Love God (1997) (USA/Japan)

⭐️⭐️⭐️


Larue, a schizophrenic young man with compulsive reading syndrome, is released from a New York hospital thanks to budget cuts and overcrowding. He shacks up at the Love Hotel and the insanity escalates from there. Dr. Noguchi, the chief psychiatrist at the hospital and a pigtailed sexual surrogate therapist in training (played by Kerri Kenney) are trying to track down an escaped Tremataurus Cycloptus, a giant one-eyed prehistoric flatworm recently discovered in Mexico and now on the loose spreading an incurable flesh deforming disease which the horny doctor believes will make him immortal... transforming him into a love god. Larue meets his new neighbors, the crime-scene-cleaning mother daughter duo (mom is obsessive in her cleaning and the daughter is a mute who has the hots for Larue) and his soon-to-be new roommate, a ski-mask-wearing man with Tourettes Syndrome.
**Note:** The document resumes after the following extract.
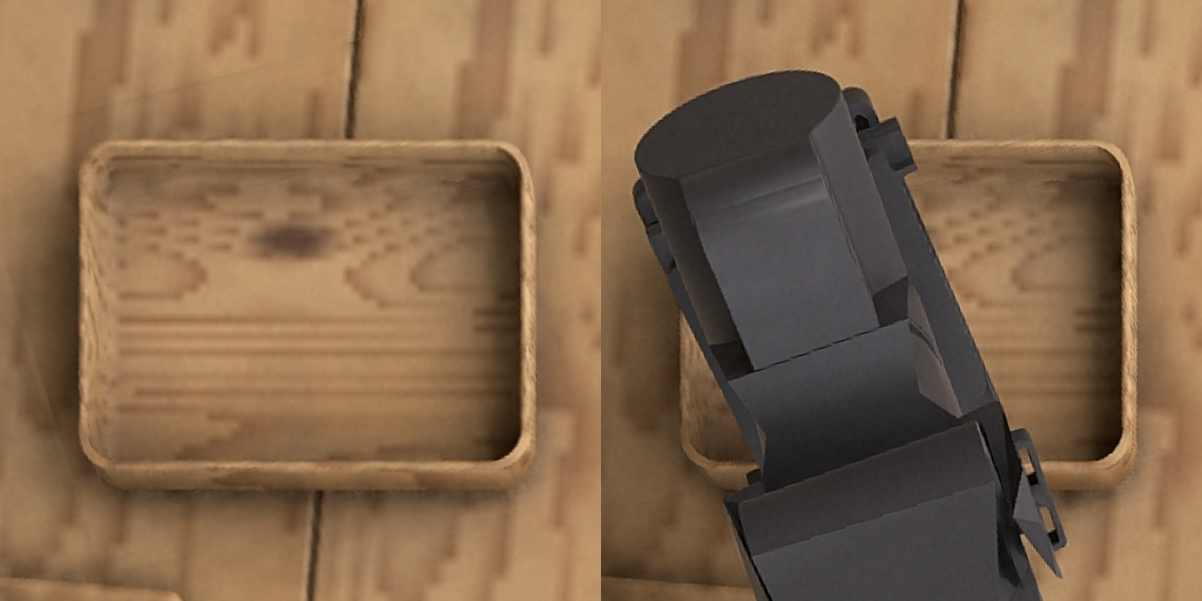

There’s also a blue-painted self-mutilating schizophrenic prostitute named Kathleen who believes herself to be Kali and slaughters people as sacrifice to Shiva... she’s my favorite. All these chaotic characters come together thanks to the exploits of the weirdo eye monster running around the streets of New York, attracted to shiny objects. If my above wording made this sound like a cohesive film, I apologize. This movie is an exhausting mess but that’s exactly what it’s going for. Chewed-bubblegum sculpting, the anal birth of a worm monster and an attempted rendezvous with prostitutes in the uncleaned crime scene of Kali’s handiwork ring like hellish bells as you take a journey down one fucked up rabbit hole. The lack of establishing shots and abuse of closeups further throws you off your feet. Think one of those rage monkeys from 28 Days Later with severe ADD and you’ll be close to what the experience is like. There’s nothing quite like it and I feel we should be thankful for that.